When I first came to this realization I didn't know what to do. Do I go to rehab? I mulled over the idea and even asked Bryan at one point if he thought I needed to go. After a lot of prayer the answer was no. God then layed upon my heart another truth. I had a god that wasn't God!! What??? How could I have one? But you see, food is a god for me. In fact my relationship with food is more complex and satisfying that my relationship with God! (Ouch!). You shall have no other gods before me. Deuteronomy 5:7. Great, not only am I an addict, but now I have broken one of the Ten Commandments. Way to go, Mary!
So I did the only thing I knew to do and I fell on my knees before the cross(well actually I just belly flopped across my bed) and I cried out for forgiveness. I cried and confessed to my Lord how I had failed. Then I got up and praised the Lord for the forgiveness that only his blood can give.
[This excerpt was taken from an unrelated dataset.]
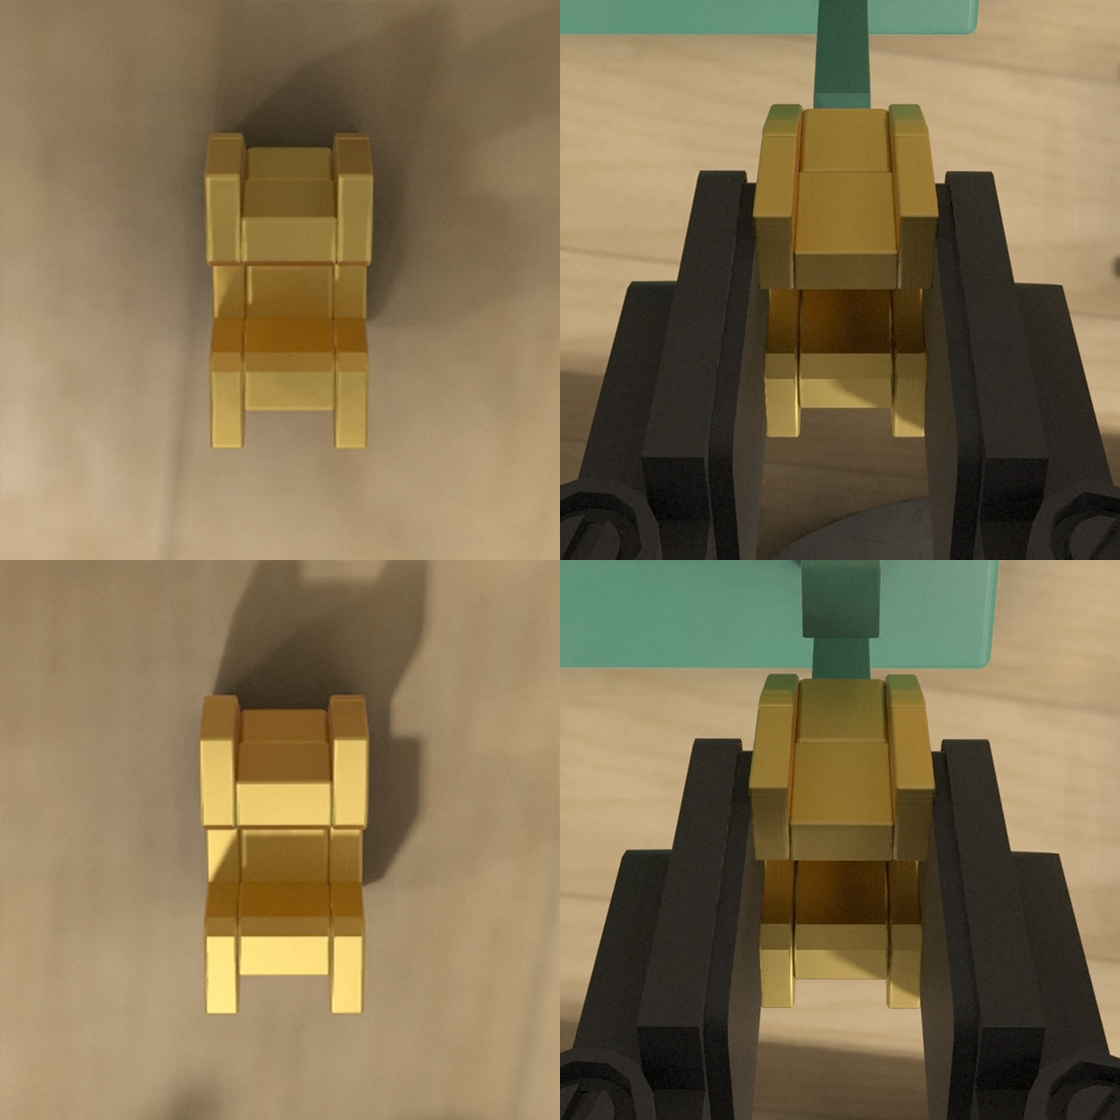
So know it was time for action!! I picked up the book Made to Crave by Lysa Terkeurst and started to dig in. But something was missing from my action plan. I had this nudge to go get the book off my nightstand. You know, the Bible. The book that doesn't move except on Sundays. You see, I haven't actively read my bible in over a year(shhh...don't tell my secret! It might ruin my image!). I had lost sight of the importance of pouring over God's word. Now, I know how to do some praying! And believe me, I pray constantly. But stupid little me had forgotten that God answers our prayers most of the time thru the use of scripture. No wonder I feel like God doesn't hear me!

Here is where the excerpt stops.